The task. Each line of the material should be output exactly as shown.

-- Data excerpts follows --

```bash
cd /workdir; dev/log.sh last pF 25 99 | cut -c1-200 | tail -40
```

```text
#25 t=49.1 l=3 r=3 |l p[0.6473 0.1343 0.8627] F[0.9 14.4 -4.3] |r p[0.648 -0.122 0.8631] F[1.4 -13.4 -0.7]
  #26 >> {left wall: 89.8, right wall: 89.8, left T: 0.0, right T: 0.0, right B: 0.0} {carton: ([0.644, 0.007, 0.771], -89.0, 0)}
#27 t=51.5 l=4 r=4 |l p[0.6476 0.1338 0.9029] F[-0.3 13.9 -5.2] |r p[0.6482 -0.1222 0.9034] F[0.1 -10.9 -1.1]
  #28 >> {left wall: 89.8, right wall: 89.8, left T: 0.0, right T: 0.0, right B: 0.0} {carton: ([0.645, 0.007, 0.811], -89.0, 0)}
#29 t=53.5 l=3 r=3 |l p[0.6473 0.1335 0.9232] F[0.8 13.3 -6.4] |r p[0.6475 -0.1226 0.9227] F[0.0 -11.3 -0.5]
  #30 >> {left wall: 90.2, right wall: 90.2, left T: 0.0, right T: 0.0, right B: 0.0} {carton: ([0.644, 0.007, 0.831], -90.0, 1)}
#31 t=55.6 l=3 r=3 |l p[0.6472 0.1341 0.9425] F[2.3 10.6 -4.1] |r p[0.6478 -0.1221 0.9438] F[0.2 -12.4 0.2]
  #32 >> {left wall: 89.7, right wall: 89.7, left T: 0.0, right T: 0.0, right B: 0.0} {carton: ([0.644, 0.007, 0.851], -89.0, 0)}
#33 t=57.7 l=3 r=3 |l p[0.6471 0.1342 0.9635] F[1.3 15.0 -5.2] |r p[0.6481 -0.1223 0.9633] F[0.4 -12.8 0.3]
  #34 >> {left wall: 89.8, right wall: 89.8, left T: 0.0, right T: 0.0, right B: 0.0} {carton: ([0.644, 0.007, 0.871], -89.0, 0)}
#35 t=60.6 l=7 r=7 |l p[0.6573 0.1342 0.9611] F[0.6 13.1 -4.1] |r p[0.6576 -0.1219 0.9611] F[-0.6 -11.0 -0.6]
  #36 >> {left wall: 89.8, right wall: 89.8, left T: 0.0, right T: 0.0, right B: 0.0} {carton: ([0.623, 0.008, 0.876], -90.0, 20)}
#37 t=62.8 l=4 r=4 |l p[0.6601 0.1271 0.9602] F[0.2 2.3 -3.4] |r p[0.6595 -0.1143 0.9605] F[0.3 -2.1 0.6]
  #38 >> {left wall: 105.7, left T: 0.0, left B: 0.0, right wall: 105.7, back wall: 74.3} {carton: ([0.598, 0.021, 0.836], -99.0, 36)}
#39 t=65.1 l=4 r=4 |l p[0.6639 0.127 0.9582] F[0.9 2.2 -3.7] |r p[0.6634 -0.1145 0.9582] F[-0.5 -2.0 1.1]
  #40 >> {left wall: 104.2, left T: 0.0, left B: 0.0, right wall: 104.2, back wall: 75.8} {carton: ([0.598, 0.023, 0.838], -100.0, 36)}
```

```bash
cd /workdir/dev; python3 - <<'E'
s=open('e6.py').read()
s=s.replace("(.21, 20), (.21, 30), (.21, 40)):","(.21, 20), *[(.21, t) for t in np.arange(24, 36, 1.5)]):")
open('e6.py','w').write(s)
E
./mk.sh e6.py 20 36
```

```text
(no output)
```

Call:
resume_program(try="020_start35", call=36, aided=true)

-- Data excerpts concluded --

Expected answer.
```bash
cd /workdir; dev/log.sh last pF 25 99 | cut -c1-200 | tail -40
```

```text
#25 t=49.1 l=3 r=3 |l p[0.6473 0.1343 0.8627] F[0.9 14.4 -4.3] |r p[0.648 -0.122 0.8631] F[1.4 -13.4 -0.7]
  #26 >> {left wall: 89.8, right wall: 89.8, left T: 0.0, right T: 0.0, right B: 0.0} {carton: ([0.644, 0.007, 0.771], -89.0, 0)}
#27 t=51.5 l=4 r=4 |l p[0.6476 0.1338 0.9029] F[-0.3 13.9 -5.2] |r p[0.6482 -0.1222 0.9034] F[0.1 -10.9 -1.1]
  #28 >> {left wall: 89.8, right wall: 89.8, left T: 0.0, right T: 0.0, right B: 0.0} {carton: ([0.645, 0.007, 0.811], -89.0, 0)}
#29 t=53.5 l=3 r=3 |l p[0.6473 0.1335 0.9232] F[0.8 13.3 -6.4] |r p[0.6475 -0.1226 0.9227] F[0.0 -11.3 -0.5]
  #30 >> {left wall: 90.2, right wall: 90.2, left T: 0.0, right T: 0.0, right B: 0.0} {carton: ([0.644, 0.007, 0.831], -90.0, 1)}
#31 t=55.6 l=3 r=3 |l p[0.6472 0.1341 0.9425] F[2.3 10.6 -4.1] |r p[0.6478 -0.1221 0.9438] F[0.2 -12.4 0.2]
  #32 >> {left wall: 89.7, right wall: 89.7, left T: 0.0, right T: 0.0, right B: 0.0} {carton: ([0.644, 0.007, 0.851], -89.0, 0)}
#33 t=57.7 l=3 r=3 |l p[0.6471 0.1342 0.9635] F[1.3 15.0 -5.2] |r p[0.6481 -0.1223 0.9633] F[0.4 -12.8 0.3]
  #34 >> {left wall: 89.8, right wall: 89.8, left T: 0.0, right T: 0.0, right B: 0.0} {carton: ([0.644, 0.007, 0.871], -89.0, 0)}
#35 t=60.6 l=7 r=7 |l p[0.6573 0.1342 0.9611] F[0.6 13.1 -4.1] |r p[0.6576 -0.1219 0.9611] F[-0.6 -11.0 -0.6]
  #36 >> {left wall: 89.8, right wall: 89.8, left T: 0.0, right T: 0.0, right B: 0.0} {carton: ([0.623, 0.008, 0.876], -90.0, 20)}
#37 t=62.8 l=4 r=4 |l p[0.6601 0.1271 0.9602] F[0.2 2.3 -3.4] |r p[0.6595 -0.1143 0.9605] F[0.3 -2.1 0.6]
  #38 >> {left wall: 105.7, left T: 0.0, left B: 0.0, right wall: 105.7, back wall: 74.3} {carton: ([0.598, 0.021, 0.836], -99.0, 36)}
#39 t=65.1 l=4 r=4 |l p[0.6639 0.127 0.9582] F[0.9 2.2 -3.7] |r p[0.6634 -0.1145 0.9582] F[-0.5 -2.0 1.1]
  #40 >> {left wall: 104.2, left T: 0.0, left B: 0.0, right wall: 104.2, back wall: 75.8} {carton: ([0.598, 0.023, 0.838], -100.0, 36)}
```

```bash
cd /workdir/dev; python3 - <<'E'
s=open('e6.py').read()
s=s.replace("(.21, 20), (.21, 30), (.21, 40)):","(.21, 20), *[(.21, t) for t in np.arange(24, 36, 1.5)]):")
open('e6.py','w').write(s)
E
./mk.sh e6.py 20 36
```

```text
(no output)
```

Call:
resume_program(try="020_start35", call=36, aided=true)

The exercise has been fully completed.